Tradeoff between lag time and growth rate drives the plasmid acquisition cost.

Conjugative plasmids drive genetic diversity and evolution in microbial populations. Despite their prevalence, plasmids can impose long-term fitness costs on their hosts, altering population structure, growth dynamics, and evolutionary outcomes. In addition to long-term fitness costs, acquiring a new plasmid introduces an immediate, short-term perturbation to the cell. However, due to the transient nature of this plasmid acquisition cost, a quantitative understanding of its physiological manifestations, overall magnitudes, and population-level implications, remains unclear. To address this, here we track growth of single colonies immediately following plasmid acquisition.
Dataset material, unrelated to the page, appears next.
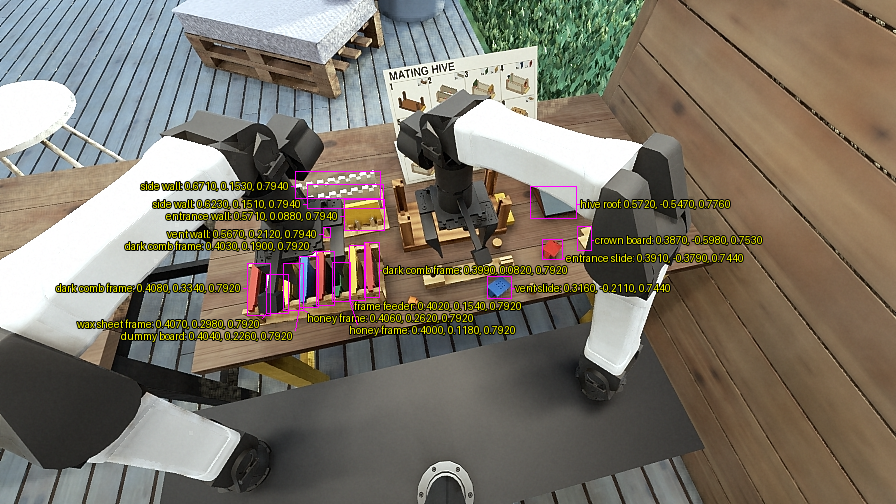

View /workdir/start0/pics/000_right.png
We find that plasmid acquisition costs are primarily driven by changes in lag time, rather than growth rate, for nearly 60 conditions covering diverse plasmids, selection environments, and clinical strains/species. Surprisingly, for a costly plasmid, clones exhibiting longer lag times also achieve faster recovery growth rates, suggesting an evolutionary tradeoff. Modeling and experiments demonstrate that this tradeoff leads to counterintuitive ecological dynamics, whereby intermediate-cost plasmids outcompete both their low and high-cost counterparts. These results suggest that, unlike fitness costs, plasmid acquisition dynamics are not uniformly driven by minimizing growth disadvantages. Moreover, a lag/growth tradeoff has clear implications in predicting the ecological outcomes and intervention strategies of bacteria undergoing conjugation.